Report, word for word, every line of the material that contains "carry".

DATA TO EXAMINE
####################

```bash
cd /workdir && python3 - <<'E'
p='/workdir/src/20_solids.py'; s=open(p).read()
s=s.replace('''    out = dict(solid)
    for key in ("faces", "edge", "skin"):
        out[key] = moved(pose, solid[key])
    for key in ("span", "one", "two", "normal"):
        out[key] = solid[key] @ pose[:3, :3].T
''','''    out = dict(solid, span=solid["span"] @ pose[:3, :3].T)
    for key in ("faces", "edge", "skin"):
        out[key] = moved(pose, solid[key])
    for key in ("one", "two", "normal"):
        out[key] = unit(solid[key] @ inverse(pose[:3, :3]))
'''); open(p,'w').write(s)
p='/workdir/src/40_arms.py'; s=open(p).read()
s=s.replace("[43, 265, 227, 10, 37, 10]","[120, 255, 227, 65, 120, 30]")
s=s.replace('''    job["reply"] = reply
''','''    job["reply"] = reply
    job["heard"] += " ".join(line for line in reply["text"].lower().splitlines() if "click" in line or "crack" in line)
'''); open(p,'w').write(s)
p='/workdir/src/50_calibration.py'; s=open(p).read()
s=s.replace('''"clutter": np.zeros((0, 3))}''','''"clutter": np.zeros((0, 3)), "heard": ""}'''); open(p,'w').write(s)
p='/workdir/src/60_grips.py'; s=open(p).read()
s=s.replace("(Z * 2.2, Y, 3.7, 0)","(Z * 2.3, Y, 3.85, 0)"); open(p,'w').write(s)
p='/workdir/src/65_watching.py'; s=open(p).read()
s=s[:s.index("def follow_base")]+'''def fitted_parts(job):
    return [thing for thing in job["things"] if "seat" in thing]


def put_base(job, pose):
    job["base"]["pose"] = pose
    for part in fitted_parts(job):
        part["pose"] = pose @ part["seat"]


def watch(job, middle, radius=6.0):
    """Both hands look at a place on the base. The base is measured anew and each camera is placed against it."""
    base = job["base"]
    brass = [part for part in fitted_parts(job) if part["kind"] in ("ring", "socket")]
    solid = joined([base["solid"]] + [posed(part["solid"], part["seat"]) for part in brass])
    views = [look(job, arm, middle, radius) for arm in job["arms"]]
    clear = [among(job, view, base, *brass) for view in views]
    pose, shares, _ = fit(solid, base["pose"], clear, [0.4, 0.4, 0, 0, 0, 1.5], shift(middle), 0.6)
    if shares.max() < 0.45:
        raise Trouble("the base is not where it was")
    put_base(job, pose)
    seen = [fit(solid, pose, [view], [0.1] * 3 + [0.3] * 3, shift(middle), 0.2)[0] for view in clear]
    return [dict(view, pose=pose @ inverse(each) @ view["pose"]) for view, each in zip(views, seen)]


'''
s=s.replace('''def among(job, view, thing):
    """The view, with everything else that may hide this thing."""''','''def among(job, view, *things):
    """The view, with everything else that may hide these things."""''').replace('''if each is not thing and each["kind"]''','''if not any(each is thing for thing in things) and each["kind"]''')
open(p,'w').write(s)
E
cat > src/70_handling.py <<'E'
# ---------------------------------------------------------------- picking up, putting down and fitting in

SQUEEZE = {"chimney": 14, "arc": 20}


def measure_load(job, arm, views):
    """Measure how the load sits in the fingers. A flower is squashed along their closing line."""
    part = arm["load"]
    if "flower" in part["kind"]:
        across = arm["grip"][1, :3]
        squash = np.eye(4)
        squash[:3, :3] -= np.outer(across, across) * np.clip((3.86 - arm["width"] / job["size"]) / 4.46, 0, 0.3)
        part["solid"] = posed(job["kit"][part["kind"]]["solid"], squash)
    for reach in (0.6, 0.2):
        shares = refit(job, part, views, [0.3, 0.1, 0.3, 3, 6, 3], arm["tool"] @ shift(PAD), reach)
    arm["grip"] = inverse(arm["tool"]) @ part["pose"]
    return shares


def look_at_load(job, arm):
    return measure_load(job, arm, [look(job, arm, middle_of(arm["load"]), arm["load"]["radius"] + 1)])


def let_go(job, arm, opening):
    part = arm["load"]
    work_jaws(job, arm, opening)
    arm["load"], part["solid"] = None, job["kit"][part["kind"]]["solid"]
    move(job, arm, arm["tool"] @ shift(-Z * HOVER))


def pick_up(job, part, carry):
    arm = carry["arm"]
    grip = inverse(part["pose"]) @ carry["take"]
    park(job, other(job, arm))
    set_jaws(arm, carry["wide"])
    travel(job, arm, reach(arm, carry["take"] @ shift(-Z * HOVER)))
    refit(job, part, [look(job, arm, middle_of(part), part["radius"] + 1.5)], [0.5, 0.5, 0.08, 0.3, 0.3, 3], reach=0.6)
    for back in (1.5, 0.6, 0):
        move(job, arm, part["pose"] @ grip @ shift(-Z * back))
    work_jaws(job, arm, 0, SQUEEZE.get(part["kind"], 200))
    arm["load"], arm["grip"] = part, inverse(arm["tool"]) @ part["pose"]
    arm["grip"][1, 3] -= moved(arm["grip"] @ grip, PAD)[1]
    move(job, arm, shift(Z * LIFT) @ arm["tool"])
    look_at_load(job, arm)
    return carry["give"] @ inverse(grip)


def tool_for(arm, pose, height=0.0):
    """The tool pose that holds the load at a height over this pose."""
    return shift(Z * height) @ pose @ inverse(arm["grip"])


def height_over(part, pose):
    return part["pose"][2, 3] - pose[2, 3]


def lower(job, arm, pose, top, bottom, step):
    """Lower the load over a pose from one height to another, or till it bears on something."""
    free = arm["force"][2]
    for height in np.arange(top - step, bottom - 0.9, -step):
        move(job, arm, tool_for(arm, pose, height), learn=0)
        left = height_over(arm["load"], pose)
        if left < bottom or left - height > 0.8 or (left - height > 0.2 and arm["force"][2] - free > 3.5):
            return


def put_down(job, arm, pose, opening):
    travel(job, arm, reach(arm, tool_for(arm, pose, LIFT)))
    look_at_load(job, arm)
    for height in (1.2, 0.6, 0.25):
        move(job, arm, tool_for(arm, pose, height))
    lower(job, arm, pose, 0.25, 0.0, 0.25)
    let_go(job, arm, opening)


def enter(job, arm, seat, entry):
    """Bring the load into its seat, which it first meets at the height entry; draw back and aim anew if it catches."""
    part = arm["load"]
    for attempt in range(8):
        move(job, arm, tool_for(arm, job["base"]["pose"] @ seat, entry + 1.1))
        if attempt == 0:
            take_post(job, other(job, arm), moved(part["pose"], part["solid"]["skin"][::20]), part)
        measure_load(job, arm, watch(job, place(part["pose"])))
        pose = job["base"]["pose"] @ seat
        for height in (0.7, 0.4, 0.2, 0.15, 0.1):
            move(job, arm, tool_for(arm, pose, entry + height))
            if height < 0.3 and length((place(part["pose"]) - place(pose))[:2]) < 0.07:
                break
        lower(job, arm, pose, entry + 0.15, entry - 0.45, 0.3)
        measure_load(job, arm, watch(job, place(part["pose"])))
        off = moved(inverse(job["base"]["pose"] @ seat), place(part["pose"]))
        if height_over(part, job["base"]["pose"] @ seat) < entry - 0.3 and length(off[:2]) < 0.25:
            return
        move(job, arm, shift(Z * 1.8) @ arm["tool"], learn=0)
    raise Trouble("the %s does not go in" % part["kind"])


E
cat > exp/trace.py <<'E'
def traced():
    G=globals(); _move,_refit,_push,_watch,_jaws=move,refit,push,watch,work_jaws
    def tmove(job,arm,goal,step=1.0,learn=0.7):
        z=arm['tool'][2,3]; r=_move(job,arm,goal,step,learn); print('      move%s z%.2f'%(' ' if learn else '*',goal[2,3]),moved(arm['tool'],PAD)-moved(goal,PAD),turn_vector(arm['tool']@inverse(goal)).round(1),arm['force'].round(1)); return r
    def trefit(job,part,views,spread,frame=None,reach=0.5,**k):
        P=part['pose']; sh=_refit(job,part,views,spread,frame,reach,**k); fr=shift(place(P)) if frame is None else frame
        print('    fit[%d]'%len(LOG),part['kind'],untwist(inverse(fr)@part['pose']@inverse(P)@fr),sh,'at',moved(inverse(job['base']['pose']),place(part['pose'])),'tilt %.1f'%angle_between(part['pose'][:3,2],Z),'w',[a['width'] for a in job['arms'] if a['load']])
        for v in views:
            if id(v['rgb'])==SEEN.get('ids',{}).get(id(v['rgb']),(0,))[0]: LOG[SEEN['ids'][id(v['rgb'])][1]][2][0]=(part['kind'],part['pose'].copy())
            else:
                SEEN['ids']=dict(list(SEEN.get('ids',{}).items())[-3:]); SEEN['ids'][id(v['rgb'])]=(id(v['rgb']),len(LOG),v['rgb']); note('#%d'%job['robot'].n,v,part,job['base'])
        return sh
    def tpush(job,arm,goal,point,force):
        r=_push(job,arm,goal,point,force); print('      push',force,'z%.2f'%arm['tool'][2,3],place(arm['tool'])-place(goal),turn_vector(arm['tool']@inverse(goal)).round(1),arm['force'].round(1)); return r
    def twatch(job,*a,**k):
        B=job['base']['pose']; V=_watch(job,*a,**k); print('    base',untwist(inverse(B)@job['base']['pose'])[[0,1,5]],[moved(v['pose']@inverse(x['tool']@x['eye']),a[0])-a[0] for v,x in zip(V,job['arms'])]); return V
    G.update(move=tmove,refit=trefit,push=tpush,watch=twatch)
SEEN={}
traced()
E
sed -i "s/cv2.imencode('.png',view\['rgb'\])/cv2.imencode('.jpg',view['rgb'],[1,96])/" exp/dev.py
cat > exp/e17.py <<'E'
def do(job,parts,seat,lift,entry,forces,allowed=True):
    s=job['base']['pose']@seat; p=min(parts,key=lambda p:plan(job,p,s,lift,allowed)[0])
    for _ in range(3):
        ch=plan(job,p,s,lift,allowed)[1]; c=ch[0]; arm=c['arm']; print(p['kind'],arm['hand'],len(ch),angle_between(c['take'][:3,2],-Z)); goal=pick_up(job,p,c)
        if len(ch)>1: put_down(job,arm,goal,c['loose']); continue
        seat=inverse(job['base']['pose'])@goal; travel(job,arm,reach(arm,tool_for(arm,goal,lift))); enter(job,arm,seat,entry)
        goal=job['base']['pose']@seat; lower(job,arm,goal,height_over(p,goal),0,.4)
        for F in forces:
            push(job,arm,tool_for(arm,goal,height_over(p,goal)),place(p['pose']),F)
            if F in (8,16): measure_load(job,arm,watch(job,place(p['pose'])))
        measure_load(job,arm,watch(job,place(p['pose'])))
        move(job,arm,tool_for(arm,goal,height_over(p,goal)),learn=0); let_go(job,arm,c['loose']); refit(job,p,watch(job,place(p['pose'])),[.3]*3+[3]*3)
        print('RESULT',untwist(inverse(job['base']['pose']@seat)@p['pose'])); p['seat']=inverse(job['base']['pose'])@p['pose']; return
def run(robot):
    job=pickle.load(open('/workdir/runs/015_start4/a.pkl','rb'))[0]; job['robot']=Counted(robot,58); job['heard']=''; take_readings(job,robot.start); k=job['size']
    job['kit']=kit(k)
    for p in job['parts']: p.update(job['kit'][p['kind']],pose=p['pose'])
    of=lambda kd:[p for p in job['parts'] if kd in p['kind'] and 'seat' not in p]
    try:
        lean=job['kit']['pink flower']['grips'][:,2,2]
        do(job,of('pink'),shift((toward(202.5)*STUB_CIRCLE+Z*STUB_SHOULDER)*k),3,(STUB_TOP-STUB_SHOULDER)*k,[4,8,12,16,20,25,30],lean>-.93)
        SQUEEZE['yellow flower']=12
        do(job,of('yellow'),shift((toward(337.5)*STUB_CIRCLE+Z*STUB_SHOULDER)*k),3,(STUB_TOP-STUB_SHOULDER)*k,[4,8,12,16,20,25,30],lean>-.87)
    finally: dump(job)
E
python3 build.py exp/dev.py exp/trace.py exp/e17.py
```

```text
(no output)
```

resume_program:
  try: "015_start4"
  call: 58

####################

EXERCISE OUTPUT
def pick_up(job, part, carry):
    arm = carry["arm"]
    grip = inverse(part["pose"]) @ carry["take"]
    set_jaws(arm, carry["wide"])
    travel(job, arm, reach(arm, carry["take"] @ shift(-Z * HOVER)))
    return carry["give"] @ inverse(grip)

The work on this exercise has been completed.